Records on roughly one percent of outstanding auto loans in the United States were plagued last year by inaccuracies caused by a software company’s negligence.
Source code used by Conduent Business Services was buggy for years and the company knew it, according to details of a consent order released Monday by the Consumer Financial Protection Bureau.
The CFPB said that Conduent data last year alone was off for “over one million of the more-than 6.4 million consumer accounts” that the company oversees. Bureau officials noted earlier this month that there are currently “almost” 100 million outstanding car loans across the country.
Conduent was first made aware of its source code problem in 2011, after a client complained. An independent software developer used by the company also warned in 2012 of systemic errors.
But Conduent didn’t fix the problem until 2014—and it only made the correction for the one company that complained, Monday’s consent agreement stated. Conduent provides information services to five auto lenders in total.
“Furnishing Inaccuracies needlessly persisted for years,” the consent agreement stated. Conduent agreed to pay a $1.1 million fine as part of the deal, which was finalized late last week.
Buggy software meant that credit reporting agencies were regularly receiving shoddy information on key details about Conduent-administered accounts. Bad records included the wrong information on delinquency, payments, loan balances, and account status.

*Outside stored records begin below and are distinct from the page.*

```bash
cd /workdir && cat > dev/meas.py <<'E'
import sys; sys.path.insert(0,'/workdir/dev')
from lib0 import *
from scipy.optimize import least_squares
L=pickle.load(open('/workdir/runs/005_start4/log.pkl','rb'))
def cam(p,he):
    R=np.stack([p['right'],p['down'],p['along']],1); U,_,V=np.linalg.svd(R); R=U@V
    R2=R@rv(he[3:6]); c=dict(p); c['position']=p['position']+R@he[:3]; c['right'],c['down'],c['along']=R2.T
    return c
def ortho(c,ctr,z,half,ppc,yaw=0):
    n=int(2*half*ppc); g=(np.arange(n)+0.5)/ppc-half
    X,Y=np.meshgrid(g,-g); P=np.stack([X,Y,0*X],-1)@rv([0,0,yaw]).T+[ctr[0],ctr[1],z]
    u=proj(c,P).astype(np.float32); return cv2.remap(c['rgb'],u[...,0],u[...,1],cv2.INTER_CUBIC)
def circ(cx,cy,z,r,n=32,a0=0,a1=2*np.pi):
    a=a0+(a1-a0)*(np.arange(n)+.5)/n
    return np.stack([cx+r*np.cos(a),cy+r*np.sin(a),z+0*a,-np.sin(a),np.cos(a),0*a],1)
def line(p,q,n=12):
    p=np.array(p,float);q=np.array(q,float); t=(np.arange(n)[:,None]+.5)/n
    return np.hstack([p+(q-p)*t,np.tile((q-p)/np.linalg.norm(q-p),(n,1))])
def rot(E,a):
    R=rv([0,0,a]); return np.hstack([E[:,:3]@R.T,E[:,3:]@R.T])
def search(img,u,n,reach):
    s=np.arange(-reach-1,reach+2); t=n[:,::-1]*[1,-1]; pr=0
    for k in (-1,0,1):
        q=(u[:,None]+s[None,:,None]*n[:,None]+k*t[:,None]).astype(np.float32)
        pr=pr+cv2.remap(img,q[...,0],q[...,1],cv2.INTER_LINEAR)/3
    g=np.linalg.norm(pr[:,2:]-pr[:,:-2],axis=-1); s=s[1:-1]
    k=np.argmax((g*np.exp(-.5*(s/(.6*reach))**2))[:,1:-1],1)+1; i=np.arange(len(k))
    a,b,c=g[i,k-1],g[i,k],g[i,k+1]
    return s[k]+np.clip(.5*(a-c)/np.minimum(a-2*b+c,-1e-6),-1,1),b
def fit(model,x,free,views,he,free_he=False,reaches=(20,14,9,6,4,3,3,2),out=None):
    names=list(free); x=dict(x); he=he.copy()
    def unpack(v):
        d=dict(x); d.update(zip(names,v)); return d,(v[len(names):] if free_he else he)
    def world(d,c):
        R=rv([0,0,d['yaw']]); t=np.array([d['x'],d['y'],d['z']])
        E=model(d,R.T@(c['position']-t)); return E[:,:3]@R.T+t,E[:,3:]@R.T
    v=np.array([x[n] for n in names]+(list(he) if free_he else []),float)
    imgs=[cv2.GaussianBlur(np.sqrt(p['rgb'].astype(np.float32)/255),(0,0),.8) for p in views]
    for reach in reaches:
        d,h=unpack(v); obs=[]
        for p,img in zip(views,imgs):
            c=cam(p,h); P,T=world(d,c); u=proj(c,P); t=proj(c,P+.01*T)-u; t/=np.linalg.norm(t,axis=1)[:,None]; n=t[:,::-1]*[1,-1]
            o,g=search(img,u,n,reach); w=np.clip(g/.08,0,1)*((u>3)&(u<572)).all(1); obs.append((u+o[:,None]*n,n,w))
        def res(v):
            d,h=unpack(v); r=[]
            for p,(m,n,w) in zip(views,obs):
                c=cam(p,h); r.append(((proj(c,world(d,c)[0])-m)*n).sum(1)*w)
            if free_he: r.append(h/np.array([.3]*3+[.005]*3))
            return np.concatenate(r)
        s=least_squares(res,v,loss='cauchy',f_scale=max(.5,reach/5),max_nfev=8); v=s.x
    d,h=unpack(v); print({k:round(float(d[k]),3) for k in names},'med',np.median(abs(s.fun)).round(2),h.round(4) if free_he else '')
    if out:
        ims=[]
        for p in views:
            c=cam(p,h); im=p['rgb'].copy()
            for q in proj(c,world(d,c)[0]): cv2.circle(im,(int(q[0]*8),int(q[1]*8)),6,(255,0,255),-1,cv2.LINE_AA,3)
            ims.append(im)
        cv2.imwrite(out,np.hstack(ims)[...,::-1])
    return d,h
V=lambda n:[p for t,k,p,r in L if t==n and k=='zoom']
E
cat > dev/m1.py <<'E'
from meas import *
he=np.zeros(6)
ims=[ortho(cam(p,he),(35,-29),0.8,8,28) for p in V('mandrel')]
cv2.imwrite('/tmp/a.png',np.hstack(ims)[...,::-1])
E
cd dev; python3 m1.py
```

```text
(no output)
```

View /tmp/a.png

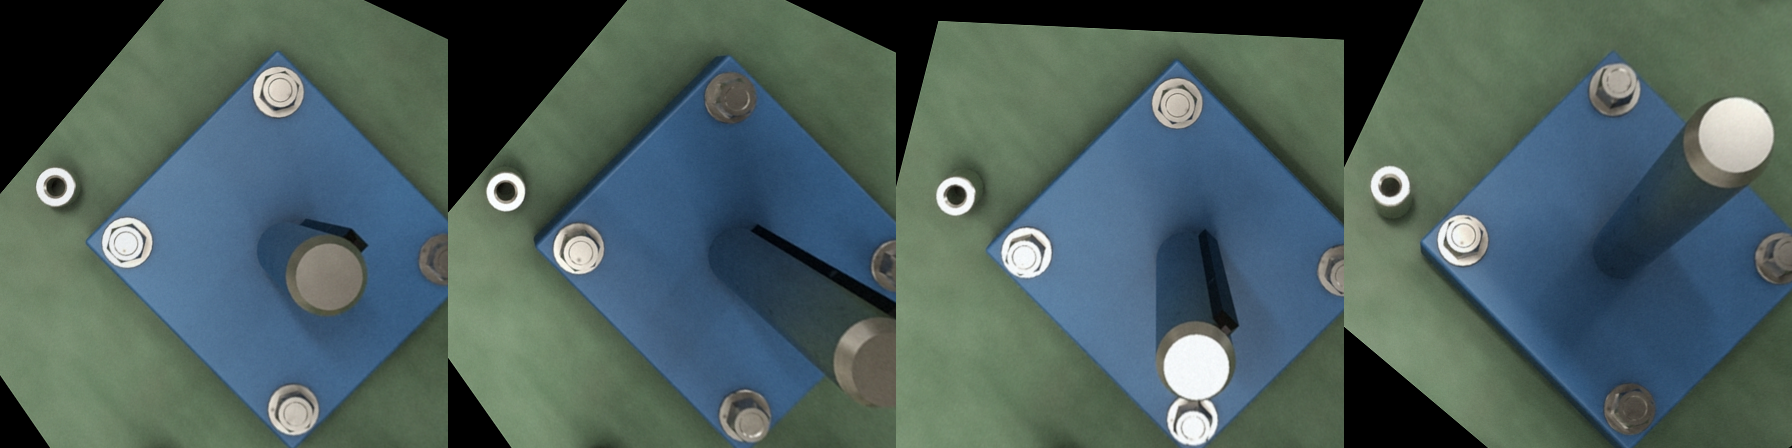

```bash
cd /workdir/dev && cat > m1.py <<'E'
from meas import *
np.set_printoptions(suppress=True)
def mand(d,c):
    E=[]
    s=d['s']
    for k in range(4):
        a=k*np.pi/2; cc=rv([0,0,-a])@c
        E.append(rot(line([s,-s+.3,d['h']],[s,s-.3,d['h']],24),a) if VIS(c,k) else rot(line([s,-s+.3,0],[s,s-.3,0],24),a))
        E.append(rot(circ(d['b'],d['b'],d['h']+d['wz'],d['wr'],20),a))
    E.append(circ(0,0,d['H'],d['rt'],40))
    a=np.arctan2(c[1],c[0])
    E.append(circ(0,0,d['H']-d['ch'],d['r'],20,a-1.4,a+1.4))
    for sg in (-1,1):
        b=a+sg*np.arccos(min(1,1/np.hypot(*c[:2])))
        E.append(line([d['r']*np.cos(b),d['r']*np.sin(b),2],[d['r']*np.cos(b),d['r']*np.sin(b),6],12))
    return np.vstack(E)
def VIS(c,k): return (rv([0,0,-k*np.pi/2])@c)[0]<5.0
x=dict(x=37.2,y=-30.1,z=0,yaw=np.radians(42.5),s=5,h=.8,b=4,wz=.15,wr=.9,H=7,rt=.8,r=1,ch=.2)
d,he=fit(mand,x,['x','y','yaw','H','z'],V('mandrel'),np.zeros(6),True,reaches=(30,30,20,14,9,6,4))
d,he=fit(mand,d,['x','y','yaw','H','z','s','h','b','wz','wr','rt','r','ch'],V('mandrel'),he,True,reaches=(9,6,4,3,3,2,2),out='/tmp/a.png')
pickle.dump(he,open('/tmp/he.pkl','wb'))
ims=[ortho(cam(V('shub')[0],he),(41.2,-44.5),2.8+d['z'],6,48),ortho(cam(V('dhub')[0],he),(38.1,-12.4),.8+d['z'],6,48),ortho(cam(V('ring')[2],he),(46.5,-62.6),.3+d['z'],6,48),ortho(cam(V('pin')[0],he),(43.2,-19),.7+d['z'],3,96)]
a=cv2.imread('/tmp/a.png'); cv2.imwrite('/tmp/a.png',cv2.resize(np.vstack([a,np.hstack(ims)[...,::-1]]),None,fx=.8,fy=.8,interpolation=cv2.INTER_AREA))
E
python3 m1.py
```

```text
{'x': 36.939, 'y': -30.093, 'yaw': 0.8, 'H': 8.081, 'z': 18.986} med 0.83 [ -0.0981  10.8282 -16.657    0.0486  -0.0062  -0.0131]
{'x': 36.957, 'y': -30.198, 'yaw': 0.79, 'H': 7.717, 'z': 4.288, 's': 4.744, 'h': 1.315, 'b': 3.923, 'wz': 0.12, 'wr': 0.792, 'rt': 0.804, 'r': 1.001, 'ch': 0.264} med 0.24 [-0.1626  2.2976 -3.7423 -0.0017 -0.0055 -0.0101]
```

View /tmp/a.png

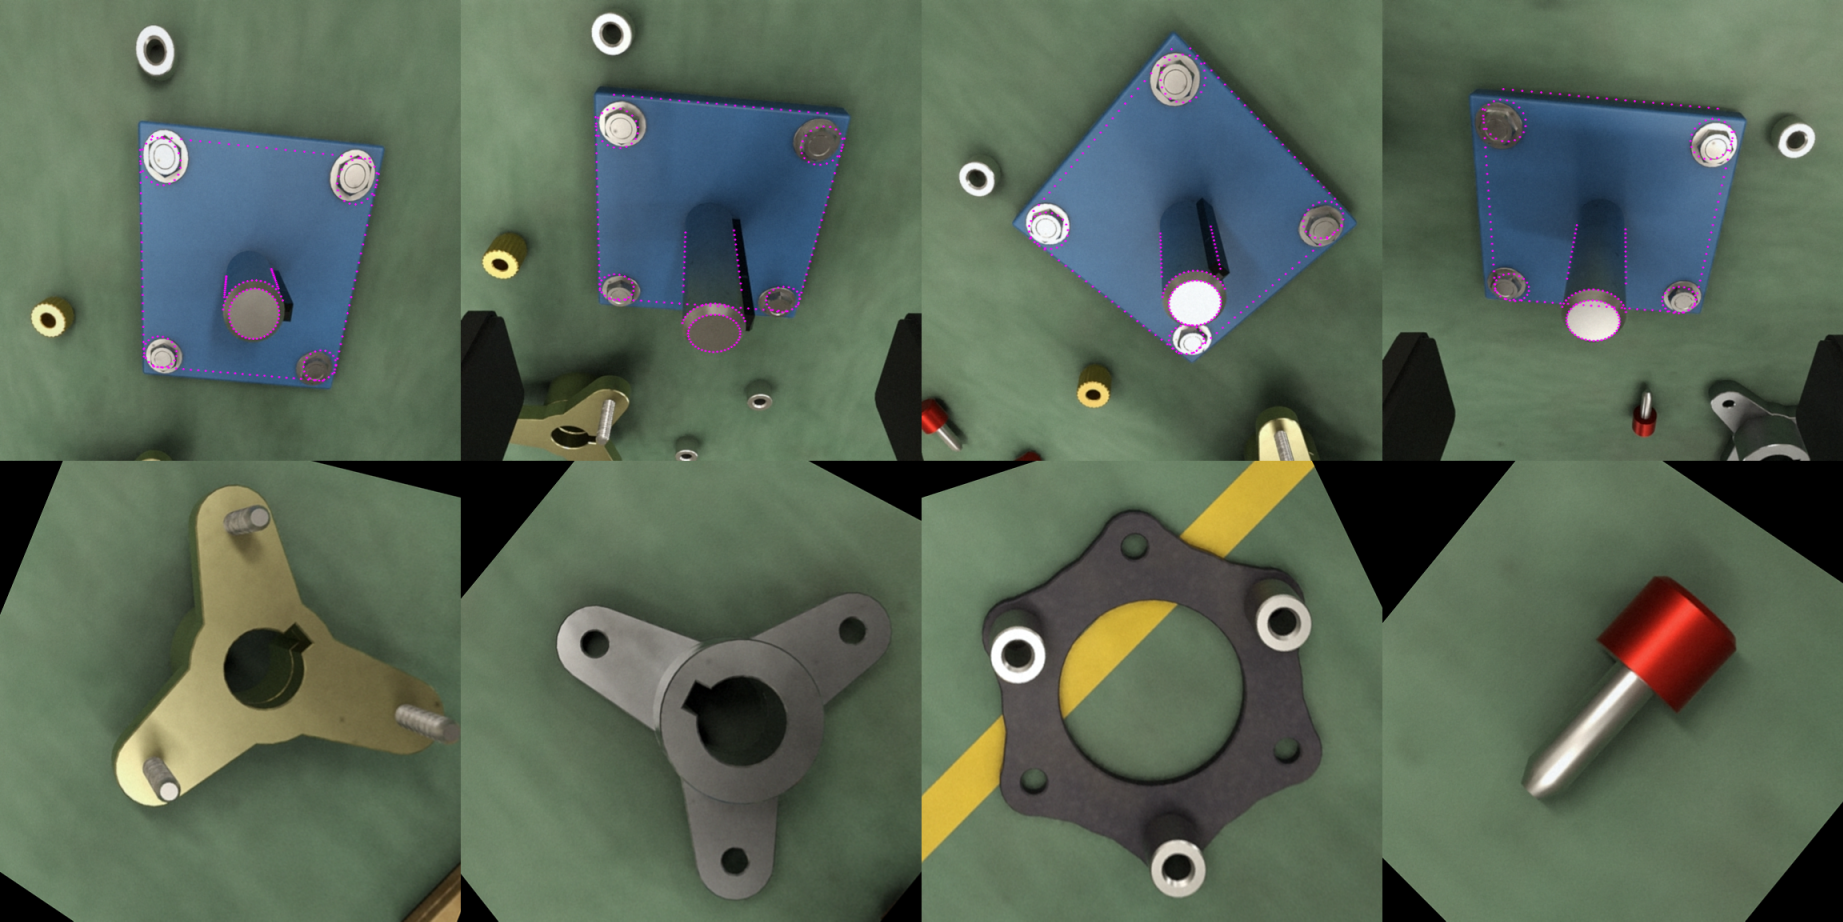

Troubled borrowers who voluntarily returned their cars, for example, were considered the same as involuntary repossessions by Conduent software. The company learned of the problem in September 2012, but didn’t bother telling its clients.
“Instead, Respondent only fixed the defect when each Lender raised the issue with Respondent,” the consent agreement states.
Regulators’ concerns about the stability of the $1 trillion auto credit market have grown in recent times, less than a decade after reckless subprime mortgage lending helped bring down the global banking system.
Earlier this month, the CFPB issued a report warning that auto lenders are increasingly relying on riskier products—loans that mature over the course of six years instead of five years.
The longer deals involve lower monthly payments, but higher financing costs “over the life of the loan,” the agency said. Borrowers who resort to six year loans have lower credit scores and are generally more likely to default.
“These longer-term loans increased from 26 percent of auto loans originated in 2009 to 42 percent of 2017 originations,” the CFPB said.
Regulators outside the agency have also fretted recently about systemic problems hounding the auto lending industry.
In June, then-Federal Reserve Vice Chair Stanley Fischer warned that delinquencies were on the rise, “indicating that underwriting standards in the auto loan industry may be deteriorating.”
Fischer had singled out car loans alongside troubled student loans in a speech about financial stability inn the US.
Though both markets are relatively small, Fischer cautioned against downplaying concerns about distress.
“[O]ne should remember that pre-crisis subprime mortgage loans were dismissed as a stability risk because they accounted for only about 13 percent of household mortgages,” Fischer stated.